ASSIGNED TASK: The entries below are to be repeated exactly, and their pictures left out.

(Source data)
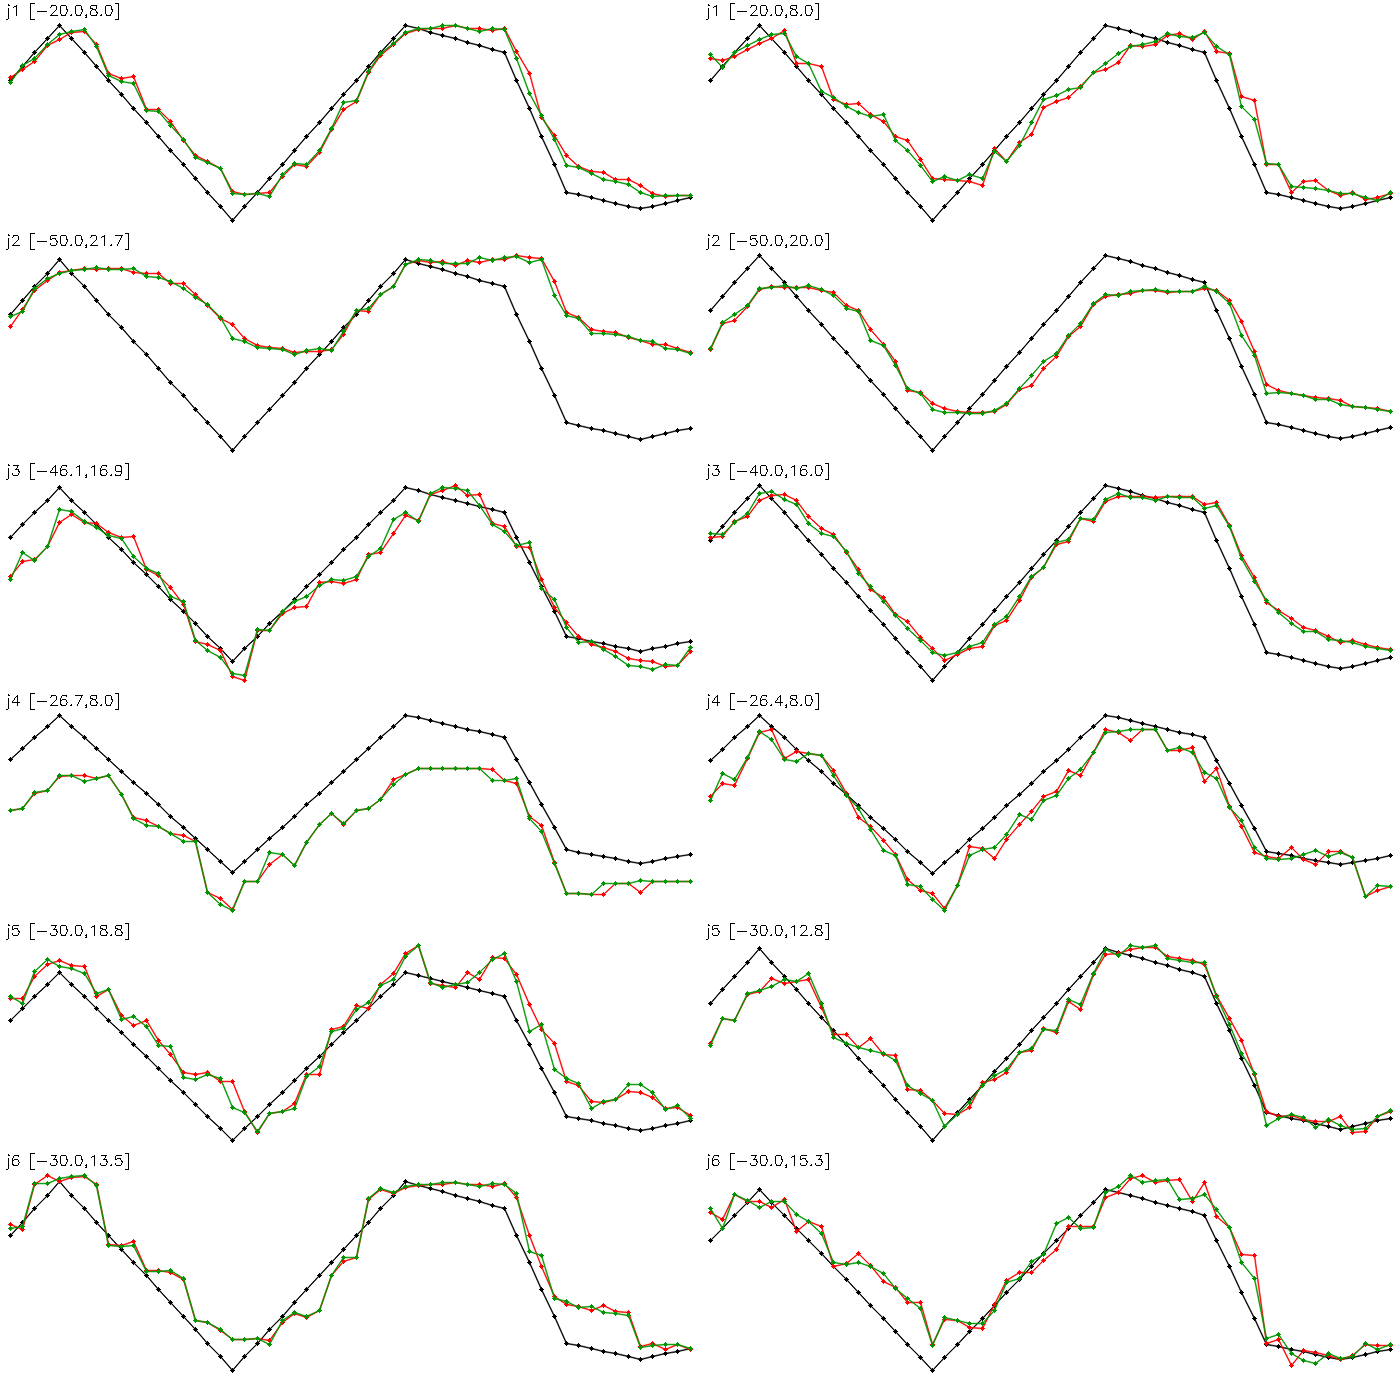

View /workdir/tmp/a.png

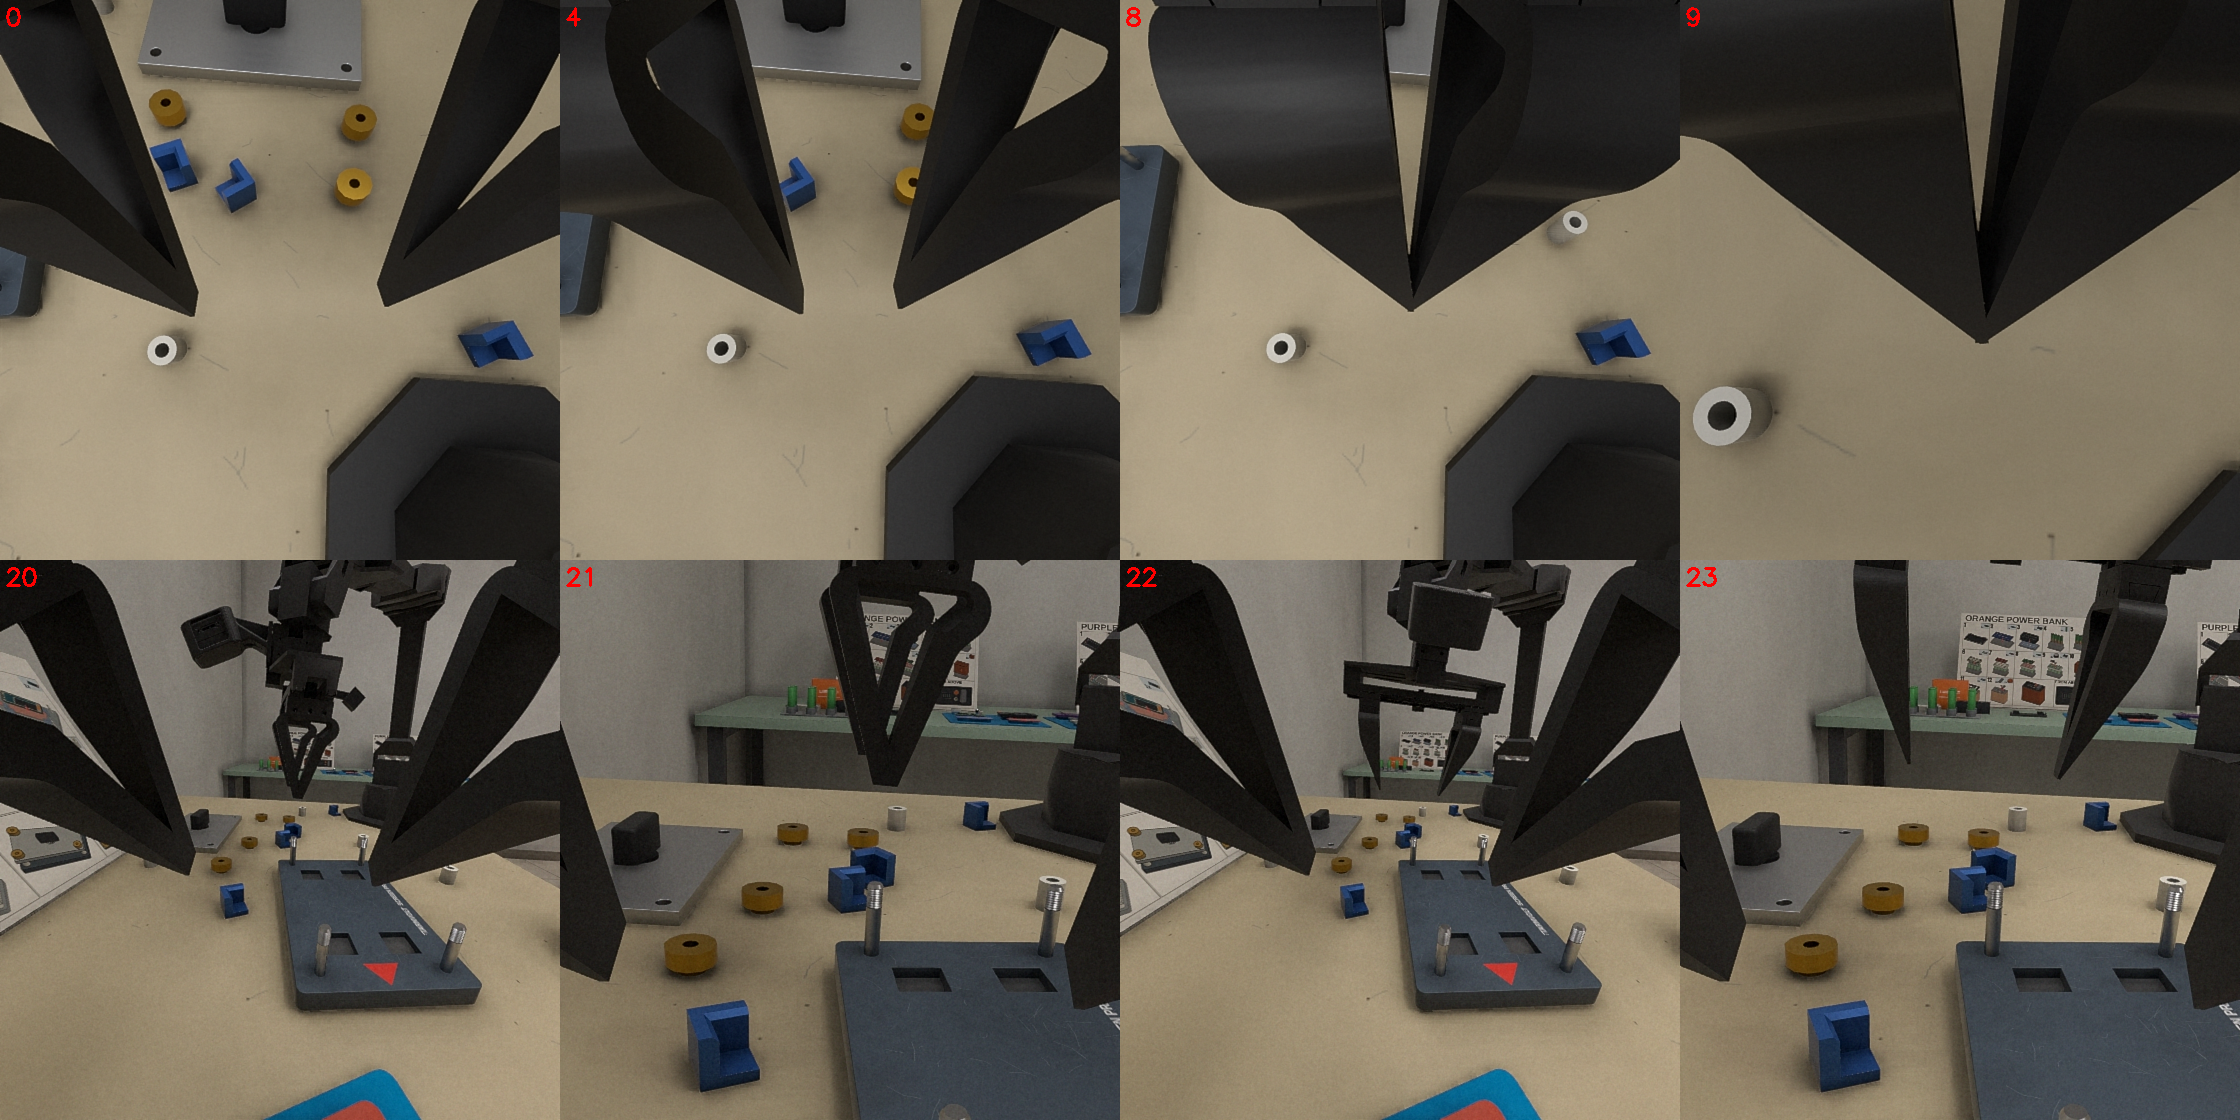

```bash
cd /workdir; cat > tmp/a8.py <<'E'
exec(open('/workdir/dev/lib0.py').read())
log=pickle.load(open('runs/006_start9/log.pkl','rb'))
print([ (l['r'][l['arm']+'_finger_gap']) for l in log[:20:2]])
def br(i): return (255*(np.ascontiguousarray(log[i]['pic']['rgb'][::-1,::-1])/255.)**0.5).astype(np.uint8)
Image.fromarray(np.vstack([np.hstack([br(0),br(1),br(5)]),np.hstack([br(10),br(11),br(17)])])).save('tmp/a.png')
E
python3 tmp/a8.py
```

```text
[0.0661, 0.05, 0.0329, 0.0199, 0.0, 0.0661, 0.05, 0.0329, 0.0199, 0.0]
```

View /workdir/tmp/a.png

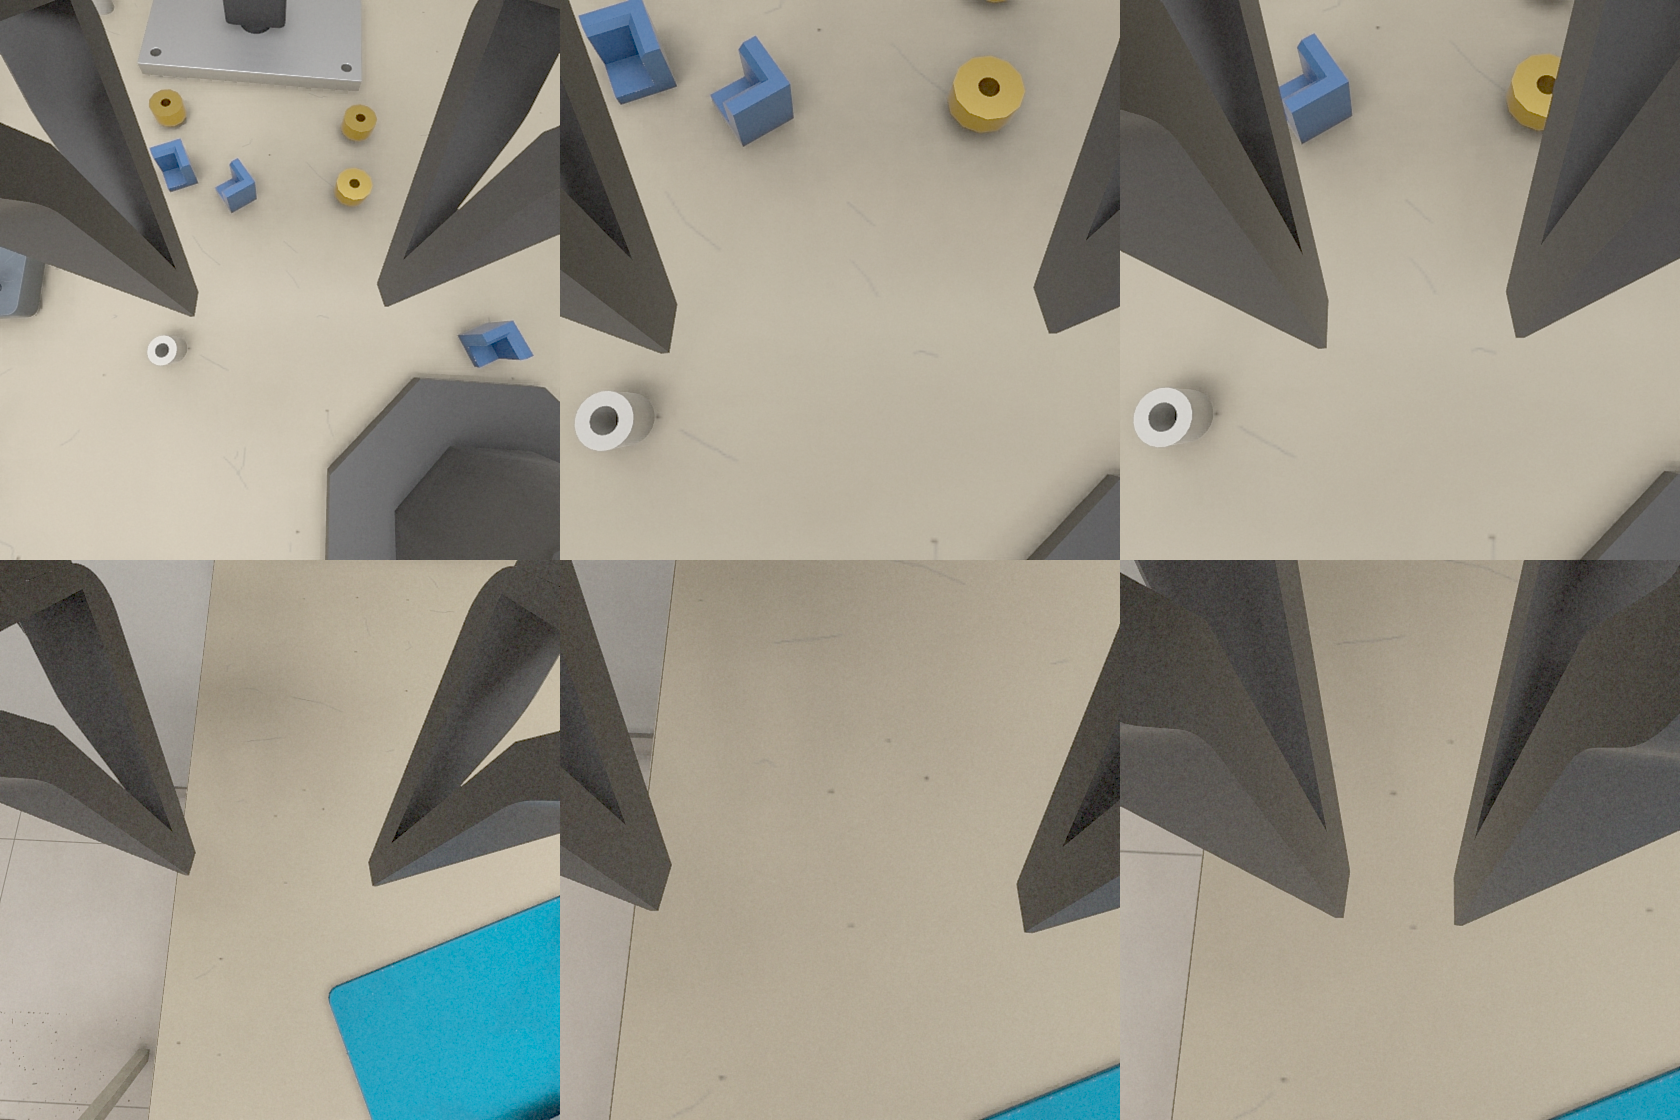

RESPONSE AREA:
View /workdir/tmp/a.png


```bash
cd /workdir; cat > tmp/a8.py <<'E'
exec(open('/workdir/dev/lib0.py').read())
log=pickle.load(open('runs/006_start9/log.pkl','rb'))
print([ (l['r'][l['arm']+'_finger_gap']) for l in log[:20:2]])
def br(i): return (255*(np.ascontiguousarray(log[i]['pic']['rgb'][::-1,::-1])/255.)**0.5).astype(np.uint8)
Image.fromarray(np.vstack([np.hstack([br(0),br(1),br(5)]),np.hstack([br(10),br(11),br(17)])])).save('tmp/a.png')
E
python3 tmp/a8.py
```

```text
[0.0661, 0.05, 0.0329, 0.0199, 0.0, 0.0661, 0.05, 0.0329, 0.0199, 0.0]
```

View /workdir/tmp/a.png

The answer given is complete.